How To Fix Water Damaged Photos

The fact that a few paper documents were salvaged from the 1912 Titanic shipwreck after living on the bottom of the ocean floor for nearly 75 years is truly remarkable. Although no photographic images were found in the wreck, this is likely because the medium was in its infancy, rather than the implausibility that images could survive. Of course, being subjected to a shipwreck is the most extreme example of water damage!

Causes of Water Damage

When you consider the number of floods and storms that hit the U.S. every year, hundreds of millions of prized family photos have likely been destroyed since the sinking of the Titanic. Unforeseen problems in your house like a burst pipe or a small leak in your basement can cause damage. And on the completely mundane end of the spectrum, spilling a soft drink on a stack of photos or storing them in a damp, humid place can also cause water damage.

How Water Damages Prints and Negatives

Although some photographic materials can survive in water immersion for two days or more, others quickly deteriorate. Images can separate from mounts, the emulsion can dissolve or stick together, ink can bleed, and staining can occur. Another serious problem is that mold can grow within 48 hours at 60% relative humidity and 70° F. This can cause permanent damage including staining, weakening or loss of emulsion, as well as pose a health risk. You might think negatives or transparencies can’t be damaged by water since they aren’t paper and were developed in a water/chemical bath once upon a time. But water causes the film to swell and the emulsion to soften, making it vulnerable to damage from dirt that can get embedded in the film. And even negatives stored in plastic or acetate can get damaged.

Is Repair Possible?

The first step in rescuing water-damaged photos and negatives is to remove them from water immediately or as soon as it’s safe to do so. If you can’t dry them right away, photos can be put in a frost-free freezer for up to several months to prevent mold. Here’s what you’ll need:

  • Nitrile or latex gloves and N95 respirators (if flood-damaged)
  • Paper towels, wax paper, unprinted newsprint, clean dishcloths, or any other absorbent material to aid in the drying process
  • Twine, tacks, small plastic clothespins, and a clothesline 
  • A clean, dry space

 

Tips for Drying Photos

The process of salvaging water-damaged photos takes time and patience. Restoration isn’t possible until the photos are dry and mold has been removed.
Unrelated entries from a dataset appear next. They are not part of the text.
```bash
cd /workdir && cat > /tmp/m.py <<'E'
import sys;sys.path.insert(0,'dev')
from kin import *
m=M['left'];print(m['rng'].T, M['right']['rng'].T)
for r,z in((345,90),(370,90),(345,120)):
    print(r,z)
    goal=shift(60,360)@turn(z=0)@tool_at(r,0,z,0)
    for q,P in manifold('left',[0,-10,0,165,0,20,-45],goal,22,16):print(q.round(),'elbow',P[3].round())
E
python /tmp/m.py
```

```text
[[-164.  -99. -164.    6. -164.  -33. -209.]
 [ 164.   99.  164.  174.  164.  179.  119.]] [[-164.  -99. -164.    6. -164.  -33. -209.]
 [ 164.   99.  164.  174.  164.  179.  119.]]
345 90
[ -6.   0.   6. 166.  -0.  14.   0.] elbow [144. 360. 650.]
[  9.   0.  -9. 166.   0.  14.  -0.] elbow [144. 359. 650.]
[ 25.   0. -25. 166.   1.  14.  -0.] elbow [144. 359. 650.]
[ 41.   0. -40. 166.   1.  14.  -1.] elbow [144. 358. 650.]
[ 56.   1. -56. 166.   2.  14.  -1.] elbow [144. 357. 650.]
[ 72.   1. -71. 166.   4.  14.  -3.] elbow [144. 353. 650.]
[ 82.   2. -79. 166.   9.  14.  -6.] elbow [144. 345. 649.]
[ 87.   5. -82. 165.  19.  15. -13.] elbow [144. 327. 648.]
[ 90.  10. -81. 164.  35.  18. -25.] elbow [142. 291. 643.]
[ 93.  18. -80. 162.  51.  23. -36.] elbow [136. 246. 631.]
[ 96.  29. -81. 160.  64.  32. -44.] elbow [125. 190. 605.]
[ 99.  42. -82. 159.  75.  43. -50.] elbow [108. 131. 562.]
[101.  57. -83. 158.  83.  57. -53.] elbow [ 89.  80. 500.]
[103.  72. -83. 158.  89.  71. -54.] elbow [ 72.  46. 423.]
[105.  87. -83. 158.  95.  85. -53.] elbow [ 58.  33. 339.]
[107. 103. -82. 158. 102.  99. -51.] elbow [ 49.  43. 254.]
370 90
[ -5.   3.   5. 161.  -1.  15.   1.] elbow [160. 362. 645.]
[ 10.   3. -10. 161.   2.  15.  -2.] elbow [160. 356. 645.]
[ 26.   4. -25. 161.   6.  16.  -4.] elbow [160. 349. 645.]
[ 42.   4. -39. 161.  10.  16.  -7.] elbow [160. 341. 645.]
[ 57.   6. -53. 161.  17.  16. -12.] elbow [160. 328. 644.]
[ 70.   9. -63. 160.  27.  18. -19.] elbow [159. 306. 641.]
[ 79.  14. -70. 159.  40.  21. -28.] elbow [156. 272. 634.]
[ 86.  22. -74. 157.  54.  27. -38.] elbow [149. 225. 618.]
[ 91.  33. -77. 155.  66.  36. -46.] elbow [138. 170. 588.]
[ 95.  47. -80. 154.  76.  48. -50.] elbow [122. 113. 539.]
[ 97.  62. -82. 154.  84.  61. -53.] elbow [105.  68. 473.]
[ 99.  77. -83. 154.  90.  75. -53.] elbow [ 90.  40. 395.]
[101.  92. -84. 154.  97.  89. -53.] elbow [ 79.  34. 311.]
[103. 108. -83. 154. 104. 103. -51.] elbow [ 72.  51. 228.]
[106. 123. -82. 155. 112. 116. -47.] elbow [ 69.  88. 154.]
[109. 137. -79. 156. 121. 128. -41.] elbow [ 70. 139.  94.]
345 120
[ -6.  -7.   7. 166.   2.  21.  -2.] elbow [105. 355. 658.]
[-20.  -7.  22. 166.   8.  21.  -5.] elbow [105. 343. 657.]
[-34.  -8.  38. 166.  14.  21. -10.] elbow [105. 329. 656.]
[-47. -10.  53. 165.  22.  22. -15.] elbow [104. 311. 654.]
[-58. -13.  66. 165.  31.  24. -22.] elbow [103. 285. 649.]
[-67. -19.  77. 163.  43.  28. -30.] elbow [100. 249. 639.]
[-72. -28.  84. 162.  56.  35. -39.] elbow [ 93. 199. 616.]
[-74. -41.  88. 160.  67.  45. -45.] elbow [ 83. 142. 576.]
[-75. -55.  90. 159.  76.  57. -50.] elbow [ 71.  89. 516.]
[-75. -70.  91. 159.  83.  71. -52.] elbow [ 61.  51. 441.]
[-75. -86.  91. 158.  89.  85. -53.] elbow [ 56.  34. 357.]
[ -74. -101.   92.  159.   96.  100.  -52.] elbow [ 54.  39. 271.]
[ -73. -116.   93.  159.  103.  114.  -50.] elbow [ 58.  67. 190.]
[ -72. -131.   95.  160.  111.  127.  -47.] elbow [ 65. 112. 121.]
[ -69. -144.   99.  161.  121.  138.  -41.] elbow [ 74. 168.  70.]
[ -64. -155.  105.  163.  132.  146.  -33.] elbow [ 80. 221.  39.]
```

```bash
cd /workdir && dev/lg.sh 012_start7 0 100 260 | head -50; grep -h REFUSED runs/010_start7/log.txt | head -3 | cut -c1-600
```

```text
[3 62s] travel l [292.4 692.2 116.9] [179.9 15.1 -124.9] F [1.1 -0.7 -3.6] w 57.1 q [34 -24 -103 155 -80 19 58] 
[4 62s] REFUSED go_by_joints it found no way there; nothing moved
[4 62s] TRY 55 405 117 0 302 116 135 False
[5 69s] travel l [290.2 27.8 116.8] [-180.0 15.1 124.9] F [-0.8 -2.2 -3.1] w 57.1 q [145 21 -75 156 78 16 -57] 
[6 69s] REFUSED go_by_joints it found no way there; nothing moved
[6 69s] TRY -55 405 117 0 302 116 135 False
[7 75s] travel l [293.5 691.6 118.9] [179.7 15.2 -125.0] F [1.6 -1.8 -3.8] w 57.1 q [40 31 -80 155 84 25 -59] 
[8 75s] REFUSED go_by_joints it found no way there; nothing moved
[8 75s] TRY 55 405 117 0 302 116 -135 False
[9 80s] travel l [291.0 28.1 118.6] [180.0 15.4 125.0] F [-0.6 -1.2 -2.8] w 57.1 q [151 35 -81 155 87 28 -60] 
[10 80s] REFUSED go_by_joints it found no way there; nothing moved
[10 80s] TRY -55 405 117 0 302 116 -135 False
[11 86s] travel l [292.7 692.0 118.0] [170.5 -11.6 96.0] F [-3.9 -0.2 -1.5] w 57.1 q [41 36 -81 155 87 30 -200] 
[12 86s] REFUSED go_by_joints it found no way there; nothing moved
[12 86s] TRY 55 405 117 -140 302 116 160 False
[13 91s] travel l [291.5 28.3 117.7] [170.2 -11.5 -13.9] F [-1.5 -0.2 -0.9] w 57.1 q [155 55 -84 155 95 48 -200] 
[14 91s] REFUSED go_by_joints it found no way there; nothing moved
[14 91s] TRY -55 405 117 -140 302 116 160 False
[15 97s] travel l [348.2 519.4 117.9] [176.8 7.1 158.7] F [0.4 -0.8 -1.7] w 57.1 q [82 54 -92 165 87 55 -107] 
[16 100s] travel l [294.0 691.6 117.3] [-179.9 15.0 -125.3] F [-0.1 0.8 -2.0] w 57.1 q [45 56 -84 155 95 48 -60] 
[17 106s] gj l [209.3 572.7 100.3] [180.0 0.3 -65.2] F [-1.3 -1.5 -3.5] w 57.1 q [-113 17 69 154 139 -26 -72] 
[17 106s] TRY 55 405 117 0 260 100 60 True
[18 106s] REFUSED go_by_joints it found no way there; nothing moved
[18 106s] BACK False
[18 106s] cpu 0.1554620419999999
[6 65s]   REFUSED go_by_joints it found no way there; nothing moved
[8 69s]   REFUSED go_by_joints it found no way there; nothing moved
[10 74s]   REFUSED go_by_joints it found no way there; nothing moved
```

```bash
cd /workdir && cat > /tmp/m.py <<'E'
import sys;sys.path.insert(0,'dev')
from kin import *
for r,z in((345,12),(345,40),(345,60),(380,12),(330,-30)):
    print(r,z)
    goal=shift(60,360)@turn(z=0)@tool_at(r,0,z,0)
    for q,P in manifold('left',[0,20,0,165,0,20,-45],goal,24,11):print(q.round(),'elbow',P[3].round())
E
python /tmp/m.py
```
  • Don’t force photos apart when they’re stuck together because this will cause irreparable damage
  • If the photos are visibly dirty and the emulsion is intact, rinse them in a tray of clean water prior to drying
  • Be careful not to wipe or touch the wet photo surface and only hold it by the edges 
  • Lay photos face up on plain paper towels, replacing the towels every two hours until photos are dry
  • Use a fan to increase air movement in the room and prevent mold, but never point it directly at the photos
  • Reserve the clothesline method for sturdy photos and slides
  • After photos are dry, gently remove mold with a soot sponge cut into squares using a slow circular motion – wear gloves, a mask, and long sleeves before attempting this

Restoring Water-Damaged Images 

For some people, the idea of salvaging water-damaged photos is too overwhelming and they turn them over to a professional conservationist. This is quite costly but certainly recommended for photographs or art worth hundreds or thousands of dollars. For family photos that have sentimental value, it’s possible to scan the photos and repair them digitally. This requires a high-quality scanner, editing software (e.g. Photoshop), a lot of time, and considerable retouching skills. A professional scanning service has the equipment and trained photo restoration technicians to bring your damaged photos back to life. And after your photos are digitized, you’ll never have to worry again about damage – as long as you regularly back up the drive you store them on!